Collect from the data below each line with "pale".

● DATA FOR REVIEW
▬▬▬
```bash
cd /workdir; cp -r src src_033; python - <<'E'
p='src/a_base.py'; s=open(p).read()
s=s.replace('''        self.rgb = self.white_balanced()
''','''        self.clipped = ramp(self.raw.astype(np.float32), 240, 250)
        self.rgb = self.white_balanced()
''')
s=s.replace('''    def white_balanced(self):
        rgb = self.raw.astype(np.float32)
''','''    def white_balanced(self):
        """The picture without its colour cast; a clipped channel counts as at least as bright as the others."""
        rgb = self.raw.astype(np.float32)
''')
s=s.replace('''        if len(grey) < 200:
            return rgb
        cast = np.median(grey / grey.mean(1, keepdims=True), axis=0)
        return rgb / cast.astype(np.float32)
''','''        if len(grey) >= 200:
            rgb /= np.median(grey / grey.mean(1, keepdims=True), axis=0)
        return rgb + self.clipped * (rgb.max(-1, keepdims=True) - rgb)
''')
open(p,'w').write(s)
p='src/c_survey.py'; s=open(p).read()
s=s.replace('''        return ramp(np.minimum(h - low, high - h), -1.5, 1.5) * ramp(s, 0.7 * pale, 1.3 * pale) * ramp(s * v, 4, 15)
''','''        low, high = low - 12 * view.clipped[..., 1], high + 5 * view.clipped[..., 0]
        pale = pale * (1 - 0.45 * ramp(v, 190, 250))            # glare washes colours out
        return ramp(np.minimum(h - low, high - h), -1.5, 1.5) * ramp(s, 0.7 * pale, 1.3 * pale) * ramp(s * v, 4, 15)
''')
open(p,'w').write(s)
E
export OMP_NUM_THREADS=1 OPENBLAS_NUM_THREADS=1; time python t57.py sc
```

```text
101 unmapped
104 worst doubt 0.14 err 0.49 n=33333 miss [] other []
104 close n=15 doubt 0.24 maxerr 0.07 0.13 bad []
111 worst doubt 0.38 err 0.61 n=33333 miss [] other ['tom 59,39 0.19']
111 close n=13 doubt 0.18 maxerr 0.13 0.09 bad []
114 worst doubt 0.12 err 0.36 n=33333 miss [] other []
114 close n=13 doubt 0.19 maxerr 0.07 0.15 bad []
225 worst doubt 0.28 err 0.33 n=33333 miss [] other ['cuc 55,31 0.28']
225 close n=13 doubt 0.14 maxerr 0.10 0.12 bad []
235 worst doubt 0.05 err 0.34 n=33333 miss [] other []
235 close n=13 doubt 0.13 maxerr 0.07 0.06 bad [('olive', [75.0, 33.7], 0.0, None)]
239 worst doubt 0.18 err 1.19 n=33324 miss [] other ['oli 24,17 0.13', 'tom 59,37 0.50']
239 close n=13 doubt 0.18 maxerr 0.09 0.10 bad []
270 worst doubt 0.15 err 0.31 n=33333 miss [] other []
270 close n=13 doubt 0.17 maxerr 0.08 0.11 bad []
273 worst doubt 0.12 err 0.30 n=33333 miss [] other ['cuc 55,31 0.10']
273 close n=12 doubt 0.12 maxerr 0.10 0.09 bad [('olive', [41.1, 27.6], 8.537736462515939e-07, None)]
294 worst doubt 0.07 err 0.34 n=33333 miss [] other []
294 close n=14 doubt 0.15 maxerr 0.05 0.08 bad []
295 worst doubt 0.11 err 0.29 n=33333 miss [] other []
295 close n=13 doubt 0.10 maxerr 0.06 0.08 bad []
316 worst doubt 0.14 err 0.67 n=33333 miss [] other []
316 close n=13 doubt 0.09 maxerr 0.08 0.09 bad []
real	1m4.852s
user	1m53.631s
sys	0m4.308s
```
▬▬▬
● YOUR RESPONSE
s=s.replace('''        return ramp(np.minimum(h - low, high - h), -1.5, 1.5) * ramp(s, 0.7 * pale, 1.3 * pale) * ramp(s * v, 4, 15)
        pale = pale * (1 - 0.45 * ramp(v, 190, 250))            # glare washes colours out
        return ramp(np.minimum(h - low, high - h), -1.5, 1.5) * ramp(s, 0.7 * pale, 1.3 * pale) * ramp(s * v, 4, 15)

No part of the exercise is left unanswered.